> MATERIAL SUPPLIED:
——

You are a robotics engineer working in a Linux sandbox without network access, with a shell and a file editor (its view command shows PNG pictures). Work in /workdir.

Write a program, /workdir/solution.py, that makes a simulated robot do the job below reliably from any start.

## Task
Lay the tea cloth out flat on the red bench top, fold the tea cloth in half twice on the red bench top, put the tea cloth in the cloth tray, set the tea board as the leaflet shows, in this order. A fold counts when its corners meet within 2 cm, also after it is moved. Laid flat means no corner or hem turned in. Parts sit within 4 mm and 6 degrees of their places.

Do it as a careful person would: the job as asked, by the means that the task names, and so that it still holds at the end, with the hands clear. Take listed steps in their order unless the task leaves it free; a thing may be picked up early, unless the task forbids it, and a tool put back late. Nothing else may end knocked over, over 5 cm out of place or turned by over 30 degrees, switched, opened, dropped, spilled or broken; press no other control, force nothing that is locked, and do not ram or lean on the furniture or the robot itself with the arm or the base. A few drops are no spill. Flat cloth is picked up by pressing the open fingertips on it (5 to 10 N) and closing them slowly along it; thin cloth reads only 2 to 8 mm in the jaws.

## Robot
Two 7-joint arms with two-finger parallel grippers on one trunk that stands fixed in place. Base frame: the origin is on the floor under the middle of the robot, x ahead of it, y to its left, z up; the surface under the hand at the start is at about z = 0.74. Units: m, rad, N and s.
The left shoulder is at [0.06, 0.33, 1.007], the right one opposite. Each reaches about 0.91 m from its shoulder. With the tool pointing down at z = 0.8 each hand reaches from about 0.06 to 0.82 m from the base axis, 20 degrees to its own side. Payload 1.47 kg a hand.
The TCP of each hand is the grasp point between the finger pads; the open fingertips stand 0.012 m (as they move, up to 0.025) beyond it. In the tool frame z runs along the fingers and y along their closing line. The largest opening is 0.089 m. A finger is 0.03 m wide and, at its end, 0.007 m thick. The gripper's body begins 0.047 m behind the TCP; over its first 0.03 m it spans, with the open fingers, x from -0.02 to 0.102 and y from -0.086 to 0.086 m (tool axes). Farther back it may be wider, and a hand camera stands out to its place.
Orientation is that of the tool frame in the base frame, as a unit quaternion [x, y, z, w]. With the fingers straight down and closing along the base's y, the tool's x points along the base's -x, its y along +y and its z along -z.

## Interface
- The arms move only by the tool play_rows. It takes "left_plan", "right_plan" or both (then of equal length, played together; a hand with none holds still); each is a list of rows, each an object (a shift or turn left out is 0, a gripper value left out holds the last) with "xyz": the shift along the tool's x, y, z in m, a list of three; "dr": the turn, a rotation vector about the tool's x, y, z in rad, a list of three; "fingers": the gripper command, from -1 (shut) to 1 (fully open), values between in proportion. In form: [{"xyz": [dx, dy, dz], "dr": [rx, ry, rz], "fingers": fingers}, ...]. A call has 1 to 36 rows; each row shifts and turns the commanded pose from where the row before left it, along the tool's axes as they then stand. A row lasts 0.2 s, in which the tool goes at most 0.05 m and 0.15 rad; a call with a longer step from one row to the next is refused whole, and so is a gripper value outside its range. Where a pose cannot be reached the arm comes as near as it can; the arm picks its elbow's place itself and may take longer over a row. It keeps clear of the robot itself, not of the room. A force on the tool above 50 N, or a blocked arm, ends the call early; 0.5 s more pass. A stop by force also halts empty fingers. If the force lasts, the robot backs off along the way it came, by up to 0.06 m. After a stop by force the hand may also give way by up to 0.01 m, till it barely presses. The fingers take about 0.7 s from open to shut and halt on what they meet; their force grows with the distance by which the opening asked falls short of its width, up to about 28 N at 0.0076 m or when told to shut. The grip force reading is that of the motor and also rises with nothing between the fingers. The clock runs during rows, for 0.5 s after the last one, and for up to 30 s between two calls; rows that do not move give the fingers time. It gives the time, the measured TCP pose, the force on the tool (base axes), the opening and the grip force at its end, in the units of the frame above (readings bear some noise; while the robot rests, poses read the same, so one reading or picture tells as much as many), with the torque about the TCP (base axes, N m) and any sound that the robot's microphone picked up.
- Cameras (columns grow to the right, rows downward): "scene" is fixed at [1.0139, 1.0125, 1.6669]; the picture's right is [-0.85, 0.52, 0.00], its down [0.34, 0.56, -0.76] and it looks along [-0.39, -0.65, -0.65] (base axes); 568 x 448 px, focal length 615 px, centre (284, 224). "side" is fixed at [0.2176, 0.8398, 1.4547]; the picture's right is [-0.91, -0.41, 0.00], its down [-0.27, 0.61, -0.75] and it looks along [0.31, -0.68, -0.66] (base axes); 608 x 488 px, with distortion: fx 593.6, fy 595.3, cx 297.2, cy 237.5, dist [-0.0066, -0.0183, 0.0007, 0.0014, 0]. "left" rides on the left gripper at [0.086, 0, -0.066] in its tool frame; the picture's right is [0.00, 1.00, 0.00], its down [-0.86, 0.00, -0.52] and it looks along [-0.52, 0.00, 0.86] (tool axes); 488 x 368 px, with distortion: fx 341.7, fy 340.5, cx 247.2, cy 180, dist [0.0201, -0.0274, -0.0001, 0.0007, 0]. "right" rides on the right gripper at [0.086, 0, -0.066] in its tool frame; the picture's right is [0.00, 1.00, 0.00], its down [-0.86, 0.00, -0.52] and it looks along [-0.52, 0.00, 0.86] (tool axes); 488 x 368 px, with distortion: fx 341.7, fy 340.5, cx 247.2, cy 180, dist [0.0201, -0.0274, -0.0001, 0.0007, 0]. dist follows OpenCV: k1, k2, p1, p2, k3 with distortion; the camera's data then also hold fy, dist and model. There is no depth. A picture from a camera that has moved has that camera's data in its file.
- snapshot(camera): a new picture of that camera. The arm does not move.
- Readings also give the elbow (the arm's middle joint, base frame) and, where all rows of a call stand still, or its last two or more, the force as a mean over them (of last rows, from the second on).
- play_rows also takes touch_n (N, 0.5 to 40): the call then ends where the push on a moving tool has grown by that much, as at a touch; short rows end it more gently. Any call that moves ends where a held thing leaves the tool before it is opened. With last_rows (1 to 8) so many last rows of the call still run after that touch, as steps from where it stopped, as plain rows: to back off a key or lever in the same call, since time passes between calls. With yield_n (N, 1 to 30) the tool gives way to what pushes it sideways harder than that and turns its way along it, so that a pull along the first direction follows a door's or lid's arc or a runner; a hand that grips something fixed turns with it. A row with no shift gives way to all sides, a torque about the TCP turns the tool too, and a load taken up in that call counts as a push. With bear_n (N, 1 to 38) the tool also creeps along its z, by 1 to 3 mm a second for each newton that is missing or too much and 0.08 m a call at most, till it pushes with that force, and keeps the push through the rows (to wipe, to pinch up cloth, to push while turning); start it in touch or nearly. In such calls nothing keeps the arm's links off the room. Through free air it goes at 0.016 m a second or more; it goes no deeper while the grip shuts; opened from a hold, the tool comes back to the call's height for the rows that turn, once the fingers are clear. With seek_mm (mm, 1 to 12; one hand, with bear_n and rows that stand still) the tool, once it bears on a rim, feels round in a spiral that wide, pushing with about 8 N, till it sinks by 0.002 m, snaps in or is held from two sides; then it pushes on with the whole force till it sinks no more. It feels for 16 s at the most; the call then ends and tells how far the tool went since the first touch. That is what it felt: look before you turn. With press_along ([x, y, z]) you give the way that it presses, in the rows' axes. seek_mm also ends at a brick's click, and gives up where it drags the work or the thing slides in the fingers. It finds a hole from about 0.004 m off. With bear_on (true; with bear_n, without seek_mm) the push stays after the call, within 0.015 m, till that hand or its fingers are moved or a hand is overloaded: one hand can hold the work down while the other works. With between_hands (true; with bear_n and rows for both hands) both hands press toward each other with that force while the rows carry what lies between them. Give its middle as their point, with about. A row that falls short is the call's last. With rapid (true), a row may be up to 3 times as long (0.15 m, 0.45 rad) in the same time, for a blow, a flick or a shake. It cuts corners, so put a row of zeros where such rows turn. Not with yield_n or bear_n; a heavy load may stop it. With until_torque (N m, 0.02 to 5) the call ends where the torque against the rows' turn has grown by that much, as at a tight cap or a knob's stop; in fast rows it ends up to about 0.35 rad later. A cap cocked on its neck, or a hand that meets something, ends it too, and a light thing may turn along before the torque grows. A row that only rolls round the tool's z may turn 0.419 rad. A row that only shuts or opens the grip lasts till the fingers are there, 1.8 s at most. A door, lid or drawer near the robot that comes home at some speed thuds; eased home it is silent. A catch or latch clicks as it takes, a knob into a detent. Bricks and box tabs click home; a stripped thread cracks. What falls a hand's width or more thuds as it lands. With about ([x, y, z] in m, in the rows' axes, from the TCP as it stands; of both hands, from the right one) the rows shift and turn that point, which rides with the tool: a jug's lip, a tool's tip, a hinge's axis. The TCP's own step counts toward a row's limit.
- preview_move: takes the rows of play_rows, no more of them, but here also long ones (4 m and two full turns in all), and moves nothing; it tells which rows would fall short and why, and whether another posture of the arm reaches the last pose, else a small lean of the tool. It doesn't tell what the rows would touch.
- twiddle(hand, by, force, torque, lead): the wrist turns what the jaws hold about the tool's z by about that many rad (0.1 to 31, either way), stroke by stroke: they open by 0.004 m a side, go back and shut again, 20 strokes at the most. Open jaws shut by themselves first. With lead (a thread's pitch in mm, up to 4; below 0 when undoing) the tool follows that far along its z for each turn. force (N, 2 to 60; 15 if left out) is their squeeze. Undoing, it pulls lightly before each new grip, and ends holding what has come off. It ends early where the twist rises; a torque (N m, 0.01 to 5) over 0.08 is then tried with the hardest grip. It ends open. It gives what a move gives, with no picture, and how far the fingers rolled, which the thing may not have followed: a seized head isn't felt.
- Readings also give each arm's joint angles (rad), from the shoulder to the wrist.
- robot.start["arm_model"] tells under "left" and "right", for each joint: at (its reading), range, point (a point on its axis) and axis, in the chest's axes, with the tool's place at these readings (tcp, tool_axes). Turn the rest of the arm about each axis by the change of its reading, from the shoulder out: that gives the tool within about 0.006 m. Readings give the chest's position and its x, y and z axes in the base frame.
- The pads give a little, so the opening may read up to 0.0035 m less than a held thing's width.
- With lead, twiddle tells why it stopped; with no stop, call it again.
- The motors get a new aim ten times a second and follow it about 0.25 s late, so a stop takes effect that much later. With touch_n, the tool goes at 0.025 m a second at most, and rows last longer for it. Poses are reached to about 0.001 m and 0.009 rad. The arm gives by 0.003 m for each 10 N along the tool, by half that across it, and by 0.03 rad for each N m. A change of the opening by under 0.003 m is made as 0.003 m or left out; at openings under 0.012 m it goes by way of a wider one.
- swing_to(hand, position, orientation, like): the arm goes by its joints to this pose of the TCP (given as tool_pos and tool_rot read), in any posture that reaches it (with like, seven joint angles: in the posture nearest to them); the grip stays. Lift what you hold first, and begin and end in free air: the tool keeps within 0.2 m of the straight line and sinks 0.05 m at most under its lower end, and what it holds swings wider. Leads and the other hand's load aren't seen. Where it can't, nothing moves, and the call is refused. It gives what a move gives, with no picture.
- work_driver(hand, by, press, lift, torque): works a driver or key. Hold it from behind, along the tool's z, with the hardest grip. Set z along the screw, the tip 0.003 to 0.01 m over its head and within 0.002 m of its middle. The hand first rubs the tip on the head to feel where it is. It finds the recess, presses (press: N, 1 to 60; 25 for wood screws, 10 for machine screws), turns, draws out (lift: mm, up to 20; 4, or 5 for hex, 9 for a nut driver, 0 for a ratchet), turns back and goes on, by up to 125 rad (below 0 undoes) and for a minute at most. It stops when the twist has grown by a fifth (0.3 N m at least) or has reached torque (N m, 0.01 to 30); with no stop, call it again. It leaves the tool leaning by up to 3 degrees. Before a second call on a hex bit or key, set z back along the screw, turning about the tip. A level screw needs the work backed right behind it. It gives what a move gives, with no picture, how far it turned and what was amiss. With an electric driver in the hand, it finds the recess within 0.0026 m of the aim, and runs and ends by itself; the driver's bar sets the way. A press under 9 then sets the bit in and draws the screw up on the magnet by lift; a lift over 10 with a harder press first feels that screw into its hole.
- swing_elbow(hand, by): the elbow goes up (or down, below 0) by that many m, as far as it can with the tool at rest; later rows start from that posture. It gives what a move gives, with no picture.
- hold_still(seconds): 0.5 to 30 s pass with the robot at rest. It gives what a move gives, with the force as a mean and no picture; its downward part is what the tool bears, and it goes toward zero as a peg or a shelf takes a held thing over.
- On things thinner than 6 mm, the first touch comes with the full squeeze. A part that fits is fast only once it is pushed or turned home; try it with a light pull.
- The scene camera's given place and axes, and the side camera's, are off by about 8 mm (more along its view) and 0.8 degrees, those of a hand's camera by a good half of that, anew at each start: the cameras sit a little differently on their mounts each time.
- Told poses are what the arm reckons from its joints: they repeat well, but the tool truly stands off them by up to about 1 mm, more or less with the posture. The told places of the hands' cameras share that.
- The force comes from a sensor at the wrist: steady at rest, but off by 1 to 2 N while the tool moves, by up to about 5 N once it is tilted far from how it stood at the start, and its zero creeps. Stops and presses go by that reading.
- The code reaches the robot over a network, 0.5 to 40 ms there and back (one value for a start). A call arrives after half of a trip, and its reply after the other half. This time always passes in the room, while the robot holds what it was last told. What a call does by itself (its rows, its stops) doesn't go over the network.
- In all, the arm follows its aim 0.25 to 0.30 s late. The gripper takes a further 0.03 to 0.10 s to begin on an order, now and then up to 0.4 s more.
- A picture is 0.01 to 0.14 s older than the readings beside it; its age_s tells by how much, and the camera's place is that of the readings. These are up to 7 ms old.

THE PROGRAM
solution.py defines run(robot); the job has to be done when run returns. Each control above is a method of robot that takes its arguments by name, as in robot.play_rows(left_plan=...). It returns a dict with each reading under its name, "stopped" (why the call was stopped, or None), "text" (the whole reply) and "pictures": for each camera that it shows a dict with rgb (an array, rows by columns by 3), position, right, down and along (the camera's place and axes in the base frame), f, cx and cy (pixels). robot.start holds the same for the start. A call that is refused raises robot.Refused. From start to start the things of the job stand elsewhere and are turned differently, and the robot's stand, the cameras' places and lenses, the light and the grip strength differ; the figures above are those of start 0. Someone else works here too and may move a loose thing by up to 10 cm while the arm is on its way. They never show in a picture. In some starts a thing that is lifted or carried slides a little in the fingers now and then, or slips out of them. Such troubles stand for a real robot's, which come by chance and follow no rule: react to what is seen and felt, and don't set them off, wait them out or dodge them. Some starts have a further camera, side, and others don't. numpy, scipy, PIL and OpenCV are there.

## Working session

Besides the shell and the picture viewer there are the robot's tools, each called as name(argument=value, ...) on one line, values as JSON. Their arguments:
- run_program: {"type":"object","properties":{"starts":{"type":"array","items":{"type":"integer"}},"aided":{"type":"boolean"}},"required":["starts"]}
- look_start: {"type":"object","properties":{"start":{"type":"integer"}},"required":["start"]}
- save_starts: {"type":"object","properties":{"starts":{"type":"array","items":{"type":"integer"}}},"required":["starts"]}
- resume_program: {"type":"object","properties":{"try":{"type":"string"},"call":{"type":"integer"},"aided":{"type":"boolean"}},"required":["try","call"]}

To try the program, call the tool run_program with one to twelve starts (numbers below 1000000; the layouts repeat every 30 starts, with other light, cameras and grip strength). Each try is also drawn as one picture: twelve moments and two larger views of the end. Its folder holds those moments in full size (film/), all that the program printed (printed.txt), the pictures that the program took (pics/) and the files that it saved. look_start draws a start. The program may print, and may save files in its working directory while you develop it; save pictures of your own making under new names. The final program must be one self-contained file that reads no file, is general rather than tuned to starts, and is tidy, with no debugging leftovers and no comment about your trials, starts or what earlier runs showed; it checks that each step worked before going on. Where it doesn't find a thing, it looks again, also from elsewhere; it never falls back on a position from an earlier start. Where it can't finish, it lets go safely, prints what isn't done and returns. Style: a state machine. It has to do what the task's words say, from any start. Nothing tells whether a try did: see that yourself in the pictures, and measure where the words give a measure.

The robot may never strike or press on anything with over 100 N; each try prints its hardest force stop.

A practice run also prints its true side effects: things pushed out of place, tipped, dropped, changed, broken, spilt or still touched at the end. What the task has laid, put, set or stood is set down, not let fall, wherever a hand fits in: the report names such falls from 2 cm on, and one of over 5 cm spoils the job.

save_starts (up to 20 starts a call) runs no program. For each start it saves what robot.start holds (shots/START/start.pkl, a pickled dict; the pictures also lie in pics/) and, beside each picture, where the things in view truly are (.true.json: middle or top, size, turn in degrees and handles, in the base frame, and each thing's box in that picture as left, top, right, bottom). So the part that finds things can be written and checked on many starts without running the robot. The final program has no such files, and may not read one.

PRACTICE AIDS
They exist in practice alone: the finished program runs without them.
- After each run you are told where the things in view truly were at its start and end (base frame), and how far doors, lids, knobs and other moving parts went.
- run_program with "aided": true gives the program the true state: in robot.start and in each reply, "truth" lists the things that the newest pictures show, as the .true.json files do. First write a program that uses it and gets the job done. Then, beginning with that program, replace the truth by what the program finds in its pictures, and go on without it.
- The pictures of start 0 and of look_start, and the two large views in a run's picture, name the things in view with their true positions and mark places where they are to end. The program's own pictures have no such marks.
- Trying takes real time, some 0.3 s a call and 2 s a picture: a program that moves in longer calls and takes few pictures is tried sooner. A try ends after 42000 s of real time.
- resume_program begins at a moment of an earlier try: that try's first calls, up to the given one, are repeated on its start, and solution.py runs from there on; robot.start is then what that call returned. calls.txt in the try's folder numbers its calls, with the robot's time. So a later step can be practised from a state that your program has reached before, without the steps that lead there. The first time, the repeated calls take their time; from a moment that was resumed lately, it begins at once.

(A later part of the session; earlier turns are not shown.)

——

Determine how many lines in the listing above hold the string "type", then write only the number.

4